The GMP is paid as part of your APS pension once you reach your GMP age.

The Scheme is responsible for paying any increases due on your GMP until you reach your GMP age. At that time the requirement for the Scheme to add increases stops for any GMP built up to 5 April 1988. The Scheme is still required to add inflationary increases - up to the first 3% a year - on any GMP built up since 5 April 1988. If you qualify for the State Pension after 6 April 2016 the Government no longer takes over responsibility for any increases due on your GMP.

If you reach State Pension Age on or after 6 April 2016 you will qualify for the 'new' State Pension. The date you’ll qualify for this could be later than age 60 (women) or age 65 (men) so there may be a period during which your GMP does not receive any increases from either the Scheme or the State.

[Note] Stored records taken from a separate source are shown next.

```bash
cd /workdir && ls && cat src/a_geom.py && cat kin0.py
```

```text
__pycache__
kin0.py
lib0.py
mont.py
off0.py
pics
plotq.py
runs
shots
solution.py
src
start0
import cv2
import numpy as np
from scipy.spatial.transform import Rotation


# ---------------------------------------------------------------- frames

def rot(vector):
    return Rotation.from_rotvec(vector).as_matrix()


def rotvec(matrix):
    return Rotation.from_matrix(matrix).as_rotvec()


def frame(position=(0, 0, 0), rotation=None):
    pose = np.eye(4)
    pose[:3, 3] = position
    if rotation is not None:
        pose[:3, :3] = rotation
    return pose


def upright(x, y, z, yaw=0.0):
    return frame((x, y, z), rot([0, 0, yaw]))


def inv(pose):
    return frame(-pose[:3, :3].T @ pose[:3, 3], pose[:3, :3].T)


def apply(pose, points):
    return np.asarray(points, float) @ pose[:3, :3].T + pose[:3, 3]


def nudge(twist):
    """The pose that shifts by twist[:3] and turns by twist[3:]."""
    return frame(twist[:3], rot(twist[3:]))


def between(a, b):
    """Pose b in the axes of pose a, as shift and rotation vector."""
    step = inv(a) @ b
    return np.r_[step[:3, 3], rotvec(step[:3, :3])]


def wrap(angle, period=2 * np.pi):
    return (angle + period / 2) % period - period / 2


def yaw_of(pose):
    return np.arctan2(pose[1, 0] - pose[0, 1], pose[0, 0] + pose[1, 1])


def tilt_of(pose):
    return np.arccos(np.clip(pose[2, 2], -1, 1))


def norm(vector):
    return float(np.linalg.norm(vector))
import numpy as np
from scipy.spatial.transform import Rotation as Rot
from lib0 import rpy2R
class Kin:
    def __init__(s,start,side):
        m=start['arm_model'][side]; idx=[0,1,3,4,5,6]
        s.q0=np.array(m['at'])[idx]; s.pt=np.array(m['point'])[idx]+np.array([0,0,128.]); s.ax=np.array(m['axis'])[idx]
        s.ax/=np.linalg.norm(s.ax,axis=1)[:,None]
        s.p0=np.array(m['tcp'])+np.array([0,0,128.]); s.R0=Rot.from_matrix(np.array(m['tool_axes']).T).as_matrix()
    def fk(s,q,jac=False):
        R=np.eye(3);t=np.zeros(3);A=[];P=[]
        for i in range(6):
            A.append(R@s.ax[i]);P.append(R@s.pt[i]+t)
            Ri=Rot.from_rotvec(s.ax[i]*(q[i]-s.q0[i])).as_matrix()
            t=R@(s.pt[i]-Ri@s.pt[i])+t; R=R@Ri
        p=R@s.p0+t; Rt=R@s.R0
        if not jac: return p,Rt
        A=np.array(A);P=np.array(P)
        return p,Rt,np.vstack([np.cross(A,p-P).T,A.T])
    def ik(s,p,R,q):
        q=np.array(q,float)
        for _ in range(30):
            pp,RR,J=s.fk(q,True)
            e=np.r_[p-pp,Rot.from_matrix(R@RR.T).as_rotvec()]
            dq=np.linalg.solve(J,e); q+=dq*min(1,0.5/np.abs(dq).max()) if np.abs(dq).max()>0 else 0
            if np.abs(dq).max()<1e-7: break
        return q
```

The new State Pension from April 2016 also includes the ‘triple lock’ guarantee, which promises to pay the higher of the increase in average earnings, Consumer Prices Index (CPI) or 2.5% (this is expected to be in place until at least the end of Parliament in 2020). The Government has said that the new State Pension will provide an improved overall benefit for most people, although most APS members qualifying for the New State Pension from 6 April 2016 onwards will find their State Pension will be the same amount as the Old State Pension, as the Scheme was contracted out of SERPS/S2P.